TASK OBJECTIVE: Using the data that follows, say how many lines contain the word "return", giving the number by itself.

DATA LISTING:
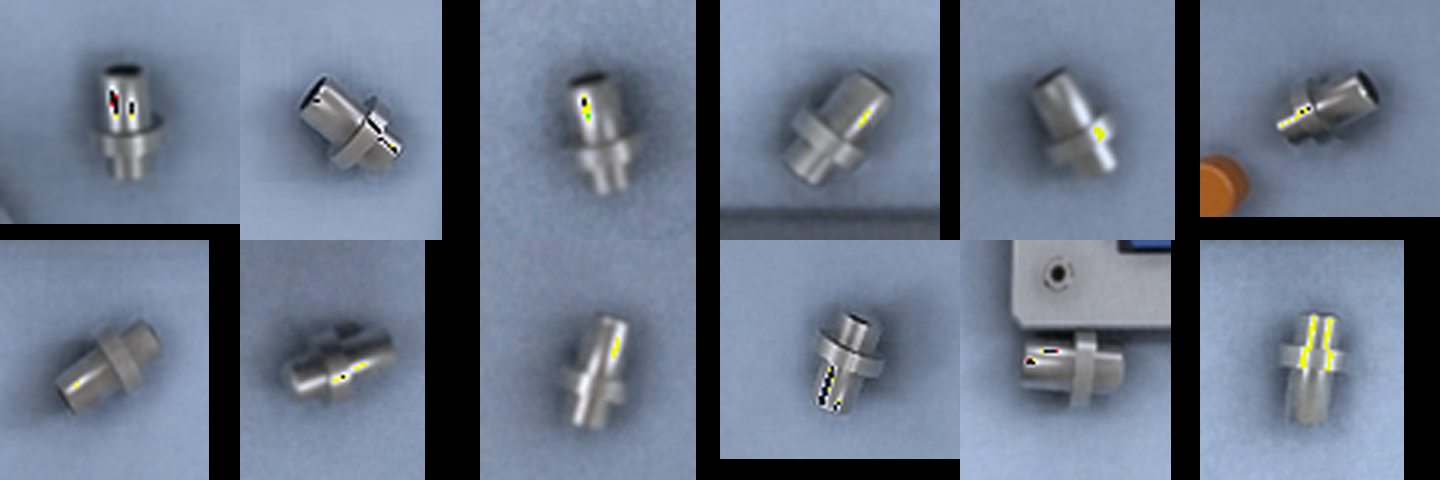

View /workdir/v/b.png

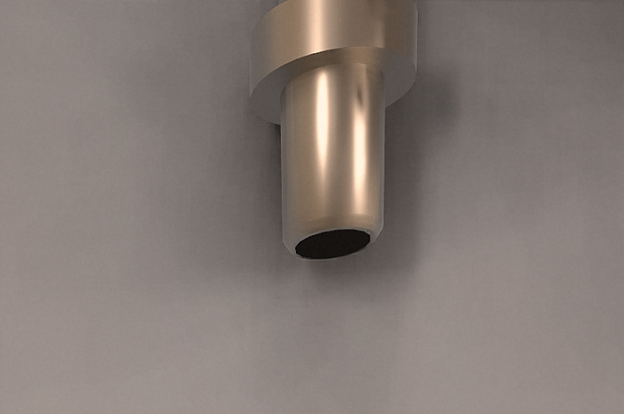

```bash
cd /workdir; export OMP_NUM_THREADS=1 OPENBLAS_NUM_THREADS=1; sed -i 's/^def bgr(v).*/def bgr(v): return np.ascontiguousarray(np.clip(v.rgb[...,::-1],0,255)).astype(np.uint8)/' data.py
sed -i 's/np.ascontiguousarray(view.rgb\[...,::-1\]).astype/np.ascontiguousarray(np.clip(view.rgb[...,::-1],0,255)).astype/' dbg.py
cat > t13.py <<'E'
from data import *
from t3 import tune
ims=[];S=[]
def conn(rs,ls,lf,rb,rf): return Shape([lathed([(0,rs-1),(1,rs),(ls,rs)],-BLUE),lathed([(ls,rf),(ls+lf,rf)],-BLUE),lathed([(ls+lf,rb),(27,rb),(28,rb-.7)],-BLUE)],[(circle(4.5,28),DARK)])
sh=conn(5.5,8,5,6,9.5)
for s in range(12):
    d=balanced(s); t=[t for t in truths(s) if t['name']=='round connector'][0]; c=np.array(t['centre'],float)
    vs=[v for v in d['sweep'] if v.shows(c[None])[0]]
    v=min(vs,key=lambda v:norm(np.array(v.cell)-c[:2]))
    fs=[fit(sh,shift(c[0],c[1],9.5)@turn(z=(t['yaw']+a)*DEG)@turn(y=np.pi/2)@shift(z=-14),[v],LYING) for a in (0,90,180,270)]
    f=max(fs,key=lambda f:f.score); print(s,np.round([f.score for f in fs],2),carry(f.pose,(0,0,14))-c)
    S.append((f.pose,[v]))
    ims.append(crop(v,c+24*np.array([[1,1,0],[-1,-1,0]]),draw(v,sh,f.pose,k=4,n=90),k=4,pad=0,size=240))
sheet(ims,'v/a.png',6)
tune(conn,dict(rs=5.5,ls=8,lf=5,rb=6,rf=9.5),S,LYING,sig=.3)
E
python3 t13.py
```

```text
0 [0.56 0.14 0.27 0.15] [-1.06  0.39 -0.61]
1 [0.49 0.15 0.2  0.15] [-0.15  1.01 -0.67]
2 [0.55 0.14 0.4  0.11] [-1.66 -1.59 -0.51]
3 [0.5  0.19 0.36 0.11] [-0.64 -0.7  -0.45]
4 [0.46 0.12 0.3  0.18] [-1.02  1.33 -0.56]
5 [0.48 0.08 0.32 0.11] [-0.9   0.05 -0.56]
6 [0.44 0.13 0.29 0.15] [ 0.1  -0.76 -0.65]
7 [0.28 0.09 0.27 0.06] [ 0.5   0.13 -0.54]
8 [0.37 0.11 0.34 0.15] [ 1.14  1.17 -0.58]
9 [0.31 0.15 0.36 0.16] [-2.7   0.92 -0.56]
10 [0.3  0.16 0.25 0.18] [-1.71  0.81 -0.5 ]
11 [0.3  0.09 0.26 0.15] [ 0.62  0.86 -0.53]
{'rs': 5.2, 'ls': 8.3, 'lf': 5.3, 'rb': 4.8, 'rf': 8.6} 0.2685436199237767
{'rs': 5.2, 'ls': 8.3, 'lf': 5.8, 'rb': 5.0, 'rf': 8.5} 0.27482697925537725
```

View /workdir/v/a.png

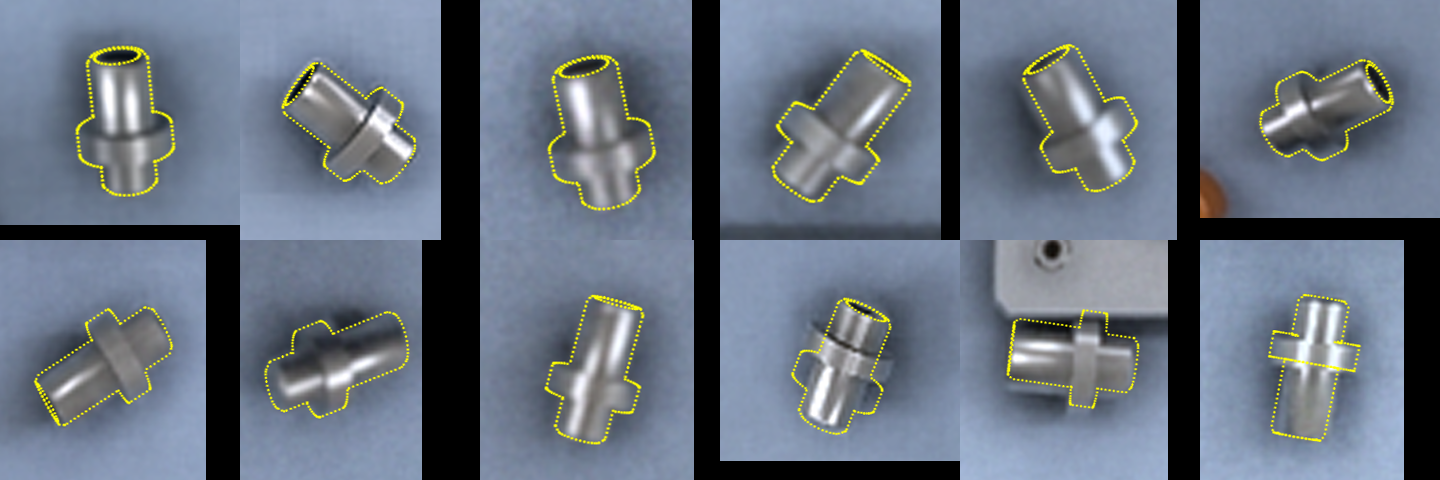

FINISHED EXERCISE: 2